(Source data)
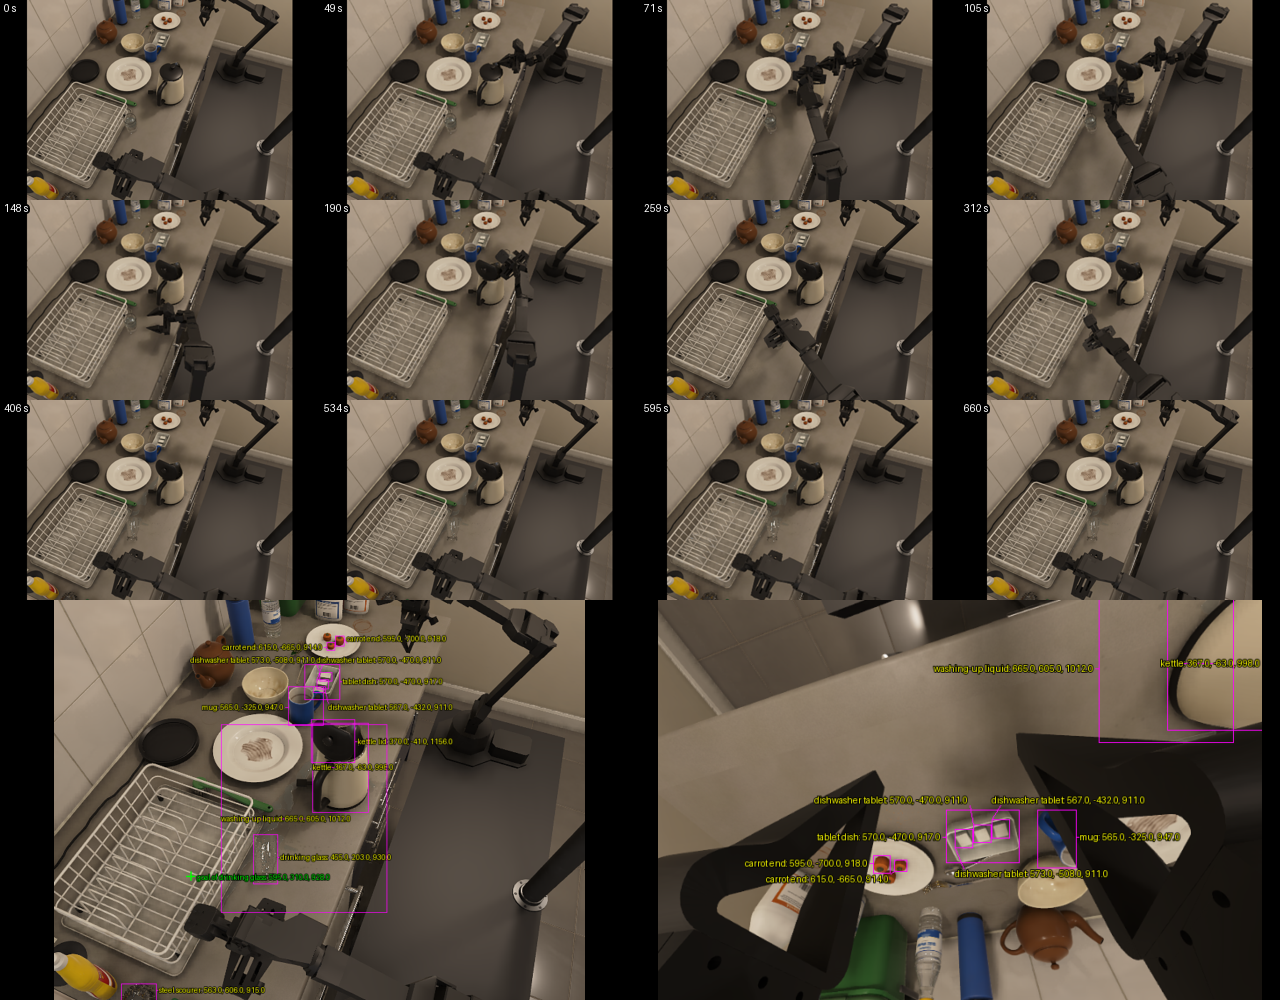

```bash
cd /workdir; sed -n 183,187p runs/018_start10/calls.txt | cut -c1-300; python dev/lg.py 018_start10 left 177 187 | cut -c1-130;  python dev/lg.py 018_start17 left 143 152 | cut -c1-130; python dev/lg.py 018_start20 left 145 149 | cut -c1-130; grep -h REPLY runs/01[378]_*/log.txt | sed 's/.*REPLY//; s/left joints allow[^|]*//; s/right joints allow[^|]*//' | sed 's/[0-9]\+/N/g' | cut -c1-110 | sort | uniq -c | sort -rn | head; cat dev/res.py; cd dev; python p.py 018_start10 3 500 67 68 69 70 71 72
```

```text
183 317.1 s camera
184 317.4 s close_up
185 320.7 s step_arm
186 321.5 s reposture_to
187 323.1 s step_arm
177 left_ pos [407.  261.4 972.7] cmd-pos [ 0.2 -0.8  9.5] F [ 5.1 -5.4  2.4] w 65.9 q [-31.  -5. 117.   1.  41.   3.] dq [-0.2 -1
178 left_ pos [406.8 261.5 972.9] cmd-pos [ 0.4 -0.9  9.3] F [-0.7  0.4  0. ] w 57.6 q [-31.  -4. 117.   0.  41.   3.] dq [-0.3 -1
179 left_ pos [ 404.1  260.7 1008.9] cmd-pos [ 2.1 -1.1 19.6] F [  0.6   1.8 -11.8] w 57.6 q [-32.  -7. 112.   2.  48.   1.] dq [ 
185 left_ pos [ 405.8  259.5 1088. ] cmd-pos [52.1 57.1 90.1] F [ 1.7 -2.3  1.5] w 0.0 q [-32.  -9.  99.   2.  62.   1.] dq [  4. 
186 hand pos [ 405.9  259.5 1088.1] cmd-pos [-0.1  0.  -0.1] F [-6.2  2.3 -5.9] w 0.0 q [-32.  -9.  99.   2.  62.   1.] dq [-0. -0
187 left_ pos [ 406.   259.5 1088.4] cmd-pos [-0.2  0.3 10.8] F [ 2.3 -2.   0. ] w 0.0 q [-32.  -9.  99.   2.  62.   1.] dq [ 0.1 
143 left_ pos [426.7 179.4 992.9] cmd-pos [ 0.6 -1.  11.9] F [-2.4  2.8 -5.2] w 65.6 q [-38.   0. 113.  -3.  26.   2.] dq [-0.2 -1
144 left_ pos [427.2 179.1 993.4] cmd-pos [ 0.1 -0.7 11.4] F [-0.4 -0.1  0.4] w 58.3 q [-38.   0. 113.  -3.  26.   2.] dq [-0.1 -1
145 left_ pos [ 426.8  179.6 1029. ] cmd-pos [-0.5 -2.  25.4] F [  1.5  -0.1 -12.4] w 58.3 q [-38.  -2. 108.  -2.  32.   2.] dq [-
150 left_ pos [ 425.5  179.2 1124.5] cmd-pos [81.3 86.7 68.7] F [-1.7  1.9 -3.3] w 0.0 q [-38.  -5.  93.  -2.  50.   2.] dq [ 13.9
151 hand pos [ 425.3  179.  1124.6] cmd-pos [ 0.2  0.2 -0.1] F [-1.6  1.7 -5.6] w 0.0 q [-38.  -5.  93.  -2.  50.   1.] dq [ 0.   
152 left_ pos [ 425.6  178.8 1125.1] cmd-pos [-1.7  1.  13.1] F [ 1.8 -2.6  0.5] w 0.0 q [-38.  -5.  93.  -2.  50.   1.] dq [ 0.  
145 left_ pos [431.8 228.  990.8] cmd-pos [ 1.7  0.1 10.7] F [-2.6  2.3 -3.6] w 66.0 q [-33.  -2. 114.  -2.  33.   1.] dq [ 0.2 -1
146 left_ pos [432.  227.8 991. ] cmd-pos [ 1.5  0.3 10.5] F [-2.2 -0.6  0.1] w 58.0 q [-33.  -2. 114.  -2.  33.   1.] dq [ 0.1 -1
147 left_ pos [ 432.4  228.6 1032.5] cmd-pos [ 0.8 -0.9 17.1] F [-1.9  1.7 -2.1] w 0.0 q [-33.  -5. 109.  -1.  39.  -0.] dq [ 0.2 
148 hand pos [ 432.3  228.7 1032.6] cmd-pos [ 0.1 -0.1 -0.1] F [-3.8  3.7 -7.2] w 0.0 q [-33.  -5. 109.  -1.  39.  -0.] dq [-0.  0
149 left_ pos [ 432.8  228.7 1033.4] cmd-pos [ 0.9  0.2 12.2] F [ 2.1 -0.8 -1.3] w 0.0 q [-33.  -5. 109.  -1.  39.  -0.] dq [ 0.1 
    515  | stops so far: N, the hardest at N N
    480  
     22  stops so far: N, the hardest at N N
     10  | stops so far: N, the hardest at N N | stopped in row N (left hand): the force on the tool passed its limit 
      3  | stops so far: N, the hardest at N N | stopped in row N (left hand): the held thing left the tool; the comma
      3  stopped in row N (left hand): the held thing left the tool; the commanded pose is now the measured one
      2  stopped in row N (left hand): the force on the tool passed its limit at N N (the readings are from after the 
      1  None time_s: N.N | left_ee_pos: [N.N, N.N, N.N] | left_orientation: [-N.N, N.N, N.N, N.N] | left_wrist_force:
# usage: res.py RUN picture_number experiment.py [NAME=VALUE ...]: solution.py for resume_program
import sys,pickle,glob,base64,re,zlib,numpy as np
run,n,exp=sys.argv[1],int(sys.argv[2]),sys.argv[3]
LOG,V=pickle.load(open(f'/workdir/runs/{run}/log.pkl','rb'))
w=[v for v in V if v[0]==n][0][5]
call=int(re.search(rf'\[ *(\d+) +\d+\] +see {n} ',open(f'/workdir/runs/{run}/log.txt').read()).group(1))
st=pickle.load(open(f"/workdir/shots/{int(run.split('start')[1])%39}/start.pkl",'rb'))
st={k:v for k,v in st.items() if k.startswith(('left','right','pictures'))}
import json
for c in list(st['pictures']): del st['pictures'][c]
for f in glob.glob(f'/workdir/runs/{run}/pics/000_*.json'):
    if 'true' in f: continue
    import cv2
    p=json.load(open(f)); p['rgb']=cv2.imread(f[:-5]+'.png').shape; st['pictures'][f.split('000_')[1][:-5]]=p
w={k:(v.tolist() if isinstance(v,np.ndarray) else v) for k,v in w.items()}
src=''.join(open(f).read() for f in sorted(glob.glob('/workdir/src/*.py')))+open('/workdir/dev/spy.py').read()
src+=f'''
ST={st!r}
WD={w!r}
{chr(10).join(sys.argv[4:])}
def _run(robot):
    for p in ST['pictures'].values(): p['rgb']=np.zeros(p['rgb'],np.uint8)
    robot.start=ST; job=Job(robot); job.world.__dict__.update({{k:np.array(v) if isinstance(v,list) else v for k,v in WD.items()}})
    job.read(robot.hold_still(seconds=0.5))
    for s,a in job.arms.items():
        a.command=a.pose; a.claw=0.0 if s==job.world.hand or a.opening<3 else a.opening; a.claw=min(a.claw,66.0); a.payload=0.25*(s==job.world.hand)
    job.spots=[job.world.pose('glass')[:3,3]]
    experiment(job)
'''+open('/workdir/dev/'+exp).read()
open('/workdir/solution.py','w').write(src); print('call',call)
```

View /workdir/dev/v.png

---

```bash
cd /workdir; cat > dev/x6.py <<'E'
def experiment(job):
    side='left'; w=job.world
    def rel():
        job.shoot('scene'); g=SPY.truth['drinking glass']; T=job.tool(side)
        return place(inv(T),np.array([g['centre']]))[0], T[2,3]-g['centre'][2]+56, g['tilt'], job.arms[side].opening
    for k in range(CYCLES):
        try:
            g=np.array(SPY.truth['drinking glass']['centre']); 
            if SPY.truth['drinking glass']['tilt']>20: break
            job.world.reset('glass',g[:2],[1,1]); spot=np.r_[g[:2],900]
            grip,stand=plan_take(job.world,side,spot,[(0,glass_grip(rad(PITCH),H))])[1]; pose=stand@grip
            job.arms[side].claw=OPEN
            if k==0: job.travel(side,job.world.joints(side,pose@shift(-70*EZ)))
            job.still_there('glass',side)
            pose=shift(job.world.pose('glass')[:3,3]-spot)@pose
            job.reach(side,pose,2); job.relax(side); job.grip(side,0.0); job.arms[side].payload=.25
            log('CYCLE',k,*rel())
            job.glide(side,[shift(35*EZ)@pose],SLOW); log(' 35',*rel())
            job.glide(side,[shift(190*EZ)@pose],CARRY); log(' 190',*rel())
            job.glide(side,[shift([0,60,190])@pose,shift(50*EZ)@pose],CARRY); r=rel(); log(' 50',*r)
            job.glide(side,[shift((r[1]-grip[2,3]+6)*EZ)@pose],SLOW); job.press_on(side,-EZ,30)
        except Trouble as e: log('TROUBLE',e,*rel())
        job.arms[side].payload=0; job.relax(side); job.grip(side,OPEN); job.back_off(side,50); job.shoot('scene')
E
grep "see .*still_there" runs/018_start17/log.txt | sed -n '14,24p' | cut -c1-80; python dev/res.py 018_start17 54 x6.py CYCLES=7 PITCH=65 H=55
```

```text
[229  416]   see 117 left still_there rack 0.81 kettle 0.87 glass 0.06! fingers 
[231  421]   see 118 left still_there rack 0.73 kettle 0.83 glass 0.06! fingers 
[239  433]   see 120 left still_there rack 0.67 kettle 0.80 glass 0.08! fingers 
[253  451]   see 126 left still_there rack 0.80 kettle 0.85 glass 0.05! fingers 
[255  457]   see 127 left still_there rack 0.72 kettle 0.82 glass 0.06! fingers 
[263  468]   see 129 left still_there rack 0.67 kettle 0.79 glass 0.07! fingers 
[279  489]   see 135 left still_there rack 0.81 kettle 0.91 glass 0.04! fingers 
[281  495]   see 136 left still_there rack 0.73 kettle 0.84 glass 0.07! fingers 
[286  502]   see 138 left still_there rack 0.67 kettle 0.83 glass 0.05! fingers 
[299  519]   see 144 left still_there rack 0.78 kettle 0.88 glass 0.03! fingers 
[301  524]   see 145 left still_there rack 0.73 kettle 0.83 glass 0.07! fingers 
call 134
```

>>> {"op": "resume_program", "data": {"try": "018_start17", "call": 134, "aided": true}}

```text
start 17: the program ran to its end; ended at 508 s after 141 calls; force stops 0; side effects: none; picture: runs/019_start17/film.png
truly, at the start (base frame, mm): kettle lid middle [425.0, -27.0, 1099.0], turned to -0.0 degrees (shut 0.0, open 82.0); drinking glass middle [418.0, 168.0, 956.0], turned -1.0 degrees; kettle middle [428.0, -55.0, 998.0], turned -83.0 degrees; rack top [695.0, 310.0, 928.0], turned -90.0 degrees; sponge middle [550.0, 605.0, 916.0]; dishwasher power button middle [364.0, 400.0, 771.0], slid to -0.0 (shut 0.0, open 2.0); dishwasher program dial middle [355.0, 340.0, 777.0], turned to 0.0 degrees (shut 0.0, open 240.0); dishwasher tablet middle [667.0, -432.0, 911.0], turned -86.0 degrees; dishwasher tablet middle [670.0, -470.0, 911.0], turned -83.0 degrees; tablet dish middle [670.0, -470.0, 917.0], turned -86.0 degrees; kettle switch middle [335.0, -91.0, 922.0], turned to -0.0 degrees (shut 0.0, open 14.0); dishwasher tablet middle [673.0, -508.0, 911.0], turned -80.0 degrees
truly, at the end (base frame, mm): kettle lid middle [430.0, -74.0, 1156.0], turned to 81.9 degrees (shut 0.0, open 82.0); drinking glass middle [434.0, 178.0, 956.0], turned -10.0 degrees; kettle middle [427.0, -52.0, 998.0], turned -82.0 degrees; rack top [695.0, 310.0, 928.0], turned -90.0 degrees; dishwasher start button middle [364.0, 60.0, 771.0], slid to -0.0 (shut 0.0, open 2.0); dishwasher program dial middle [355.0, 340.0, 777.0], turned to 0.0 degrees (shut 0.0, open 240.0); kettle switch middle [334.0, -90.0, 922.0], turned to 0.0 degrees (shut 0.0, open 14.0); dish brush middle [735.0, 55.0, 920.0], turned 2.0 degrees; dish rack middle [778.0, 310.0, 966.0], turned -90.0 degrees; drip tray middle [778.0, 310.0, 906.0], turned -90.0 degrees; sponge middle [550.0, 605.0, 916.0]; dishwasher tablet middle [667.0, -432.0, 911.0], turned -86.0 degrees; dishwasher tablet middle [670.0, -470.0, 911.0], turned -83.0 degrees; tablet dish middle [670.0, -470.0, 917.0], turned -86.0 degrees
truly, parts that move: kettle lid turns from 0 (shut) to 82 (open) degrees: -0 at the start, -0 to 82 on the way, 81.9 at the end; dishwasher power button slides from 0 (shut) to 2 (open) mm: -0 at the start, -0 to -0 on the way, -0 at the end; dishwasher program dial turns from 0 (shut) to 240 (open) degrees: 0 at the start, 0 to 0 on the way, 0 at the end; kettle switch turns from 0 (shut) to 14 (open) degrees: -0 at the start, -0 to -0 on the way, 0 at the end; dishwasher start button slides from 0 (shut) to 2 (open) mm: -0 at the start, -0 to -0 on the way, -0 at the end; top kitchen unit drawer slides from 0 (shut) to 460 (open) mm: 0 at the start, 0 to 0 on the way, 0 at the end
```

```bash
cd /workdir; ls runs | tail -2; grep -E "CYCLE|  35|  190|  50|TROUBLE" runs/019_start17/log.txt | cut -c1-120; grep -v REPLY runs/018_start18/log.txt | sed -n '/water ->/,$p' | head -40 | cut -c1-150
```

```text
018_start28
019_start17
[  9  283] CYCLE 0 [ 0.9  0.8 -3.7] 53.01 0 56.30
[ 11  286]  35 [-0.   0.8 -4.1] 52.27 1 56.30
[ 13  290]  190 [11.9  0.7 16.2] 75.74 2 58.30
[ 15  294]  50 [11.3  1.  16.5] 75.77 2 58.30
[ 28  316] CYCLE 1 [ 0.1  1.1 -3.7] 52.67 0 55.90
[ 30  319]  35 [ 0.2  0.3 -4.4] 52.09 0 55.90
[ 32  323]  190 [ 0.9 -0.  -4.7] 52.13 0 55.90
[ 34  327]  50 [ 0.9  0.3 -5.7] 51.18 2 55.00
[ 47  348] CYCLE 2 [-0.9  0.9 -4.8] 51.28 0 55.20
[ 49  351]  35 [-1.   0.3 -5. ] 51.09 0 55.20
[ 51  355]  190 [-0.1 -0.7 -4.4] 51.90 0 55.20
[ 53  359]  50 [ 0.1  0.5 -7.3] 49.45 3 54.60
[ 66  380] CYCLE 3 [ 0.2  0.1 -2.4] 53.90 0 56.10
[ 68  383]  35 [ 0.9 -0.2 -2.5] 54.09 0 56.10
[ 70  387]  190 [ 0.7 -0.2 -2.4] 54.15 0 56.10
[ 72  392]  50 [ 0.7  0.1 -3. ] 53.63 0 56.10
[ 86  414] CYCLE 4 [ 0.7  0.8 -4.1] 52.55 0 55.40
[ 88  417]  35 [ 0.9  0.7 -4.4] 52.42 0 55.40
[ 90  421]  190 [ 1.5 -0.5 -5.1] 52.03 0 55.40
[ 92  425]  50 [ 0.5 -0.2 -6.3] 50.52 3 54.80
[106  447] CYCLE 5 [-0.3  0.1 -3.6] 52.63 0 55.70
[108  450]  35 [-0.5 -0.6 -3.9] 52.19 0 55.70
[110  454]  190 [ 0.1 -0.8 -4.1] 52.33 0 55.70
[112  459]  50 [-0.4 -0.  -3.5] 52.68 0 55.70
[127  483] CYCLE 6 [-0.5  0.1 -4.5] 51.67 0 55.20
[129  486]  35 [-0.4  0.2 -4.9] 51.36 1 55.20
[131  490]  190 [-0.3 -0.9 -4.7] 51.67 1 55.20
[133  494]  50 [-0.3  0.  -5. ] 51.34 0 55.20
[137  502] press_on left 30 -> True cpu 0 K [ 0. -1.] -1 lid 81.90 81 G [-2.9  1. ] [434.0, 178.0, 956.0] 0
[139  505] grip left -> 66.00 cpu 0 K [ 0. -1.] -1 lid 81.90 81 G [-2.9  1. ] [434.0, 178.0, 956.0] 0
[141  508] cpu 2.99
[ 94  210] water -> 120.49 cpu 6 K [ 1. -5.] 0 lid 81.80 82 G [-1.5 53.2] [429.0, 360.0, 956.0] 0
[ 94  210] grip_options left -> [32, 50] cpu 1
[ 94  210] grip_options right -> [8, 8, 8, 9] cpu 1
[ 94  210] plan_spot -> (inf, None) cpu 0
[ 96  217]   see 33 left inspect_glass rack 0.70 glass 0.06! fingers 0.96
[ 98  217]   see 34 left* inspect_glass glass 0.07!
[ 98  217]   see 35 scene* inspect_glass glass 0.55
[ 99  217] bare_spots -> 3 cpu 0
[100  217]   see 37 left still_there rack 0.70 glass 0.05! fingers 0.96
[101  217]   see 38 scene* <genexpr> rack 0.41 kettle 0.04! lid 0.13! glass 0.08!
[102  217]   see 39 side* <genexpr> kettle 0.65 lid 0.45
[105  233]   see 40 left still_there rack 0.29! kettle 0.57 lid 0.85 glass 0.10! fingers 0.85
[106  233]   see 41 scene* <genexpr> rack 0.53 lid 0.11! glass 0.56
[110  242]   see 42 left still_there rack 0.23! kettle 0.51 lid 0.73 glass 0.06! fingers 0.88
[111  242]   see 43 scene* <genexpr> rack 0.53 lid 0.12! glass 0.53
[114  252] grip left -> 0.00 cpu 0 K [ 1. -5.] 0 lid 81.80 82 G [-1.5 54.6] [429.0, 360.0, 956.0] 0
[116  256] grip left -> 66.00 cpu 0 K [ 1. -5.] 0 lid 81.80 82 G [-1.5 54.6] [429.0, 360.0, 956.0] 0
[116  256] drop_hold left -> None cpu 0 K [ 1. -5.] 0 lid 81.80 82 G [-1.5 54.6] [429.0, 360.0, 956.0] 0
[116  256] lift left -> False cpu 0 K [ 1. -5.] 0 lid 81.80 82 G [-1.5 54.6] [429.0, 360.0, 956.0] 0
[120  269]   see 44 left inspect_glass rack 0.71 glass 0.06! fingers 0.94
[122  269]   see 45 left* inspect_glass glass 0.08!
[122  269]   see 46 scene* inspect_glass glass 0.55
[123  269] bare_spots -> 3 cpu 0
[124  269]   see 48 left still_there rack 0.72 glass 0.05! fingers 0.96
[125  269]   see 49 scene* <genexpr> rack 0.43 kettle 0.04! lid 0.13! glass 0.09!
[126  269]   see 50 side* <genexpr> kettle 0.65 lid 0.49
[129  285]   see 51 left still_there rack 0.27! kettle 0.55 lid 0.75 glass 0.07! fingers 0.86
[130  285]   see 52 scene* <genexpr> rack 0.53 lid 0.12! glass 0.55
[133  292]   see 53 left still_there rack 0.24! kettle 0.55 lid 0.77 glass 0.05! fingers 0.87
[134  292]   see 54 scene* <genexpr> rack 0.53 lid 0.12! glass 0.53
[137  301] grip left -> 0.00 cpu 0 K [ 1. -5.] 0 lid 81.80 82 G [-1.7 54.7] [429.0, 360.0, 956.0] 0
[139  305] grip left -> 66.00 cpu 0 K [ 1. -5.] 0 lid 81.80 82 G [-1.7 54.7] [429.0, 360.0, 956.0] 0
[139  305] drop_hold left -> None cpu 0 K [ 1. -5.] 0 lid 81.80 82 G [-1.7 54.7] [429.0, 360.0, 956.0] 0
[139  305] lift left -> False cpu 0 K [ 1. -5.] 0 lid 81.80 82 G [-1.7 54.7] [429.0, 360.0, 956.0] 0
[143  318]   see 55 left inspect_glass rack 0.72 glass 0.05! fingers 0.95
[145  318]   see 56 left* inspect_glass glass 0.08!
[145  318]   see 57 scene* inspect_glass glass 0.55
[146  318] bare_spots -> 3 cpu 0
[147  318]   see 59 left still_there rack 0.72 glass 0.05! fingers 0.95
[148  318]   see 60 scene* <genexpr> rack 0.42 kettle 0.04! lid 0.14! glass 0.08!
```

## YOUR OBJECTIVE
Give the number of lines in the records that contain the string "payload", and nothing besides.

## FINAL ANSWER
3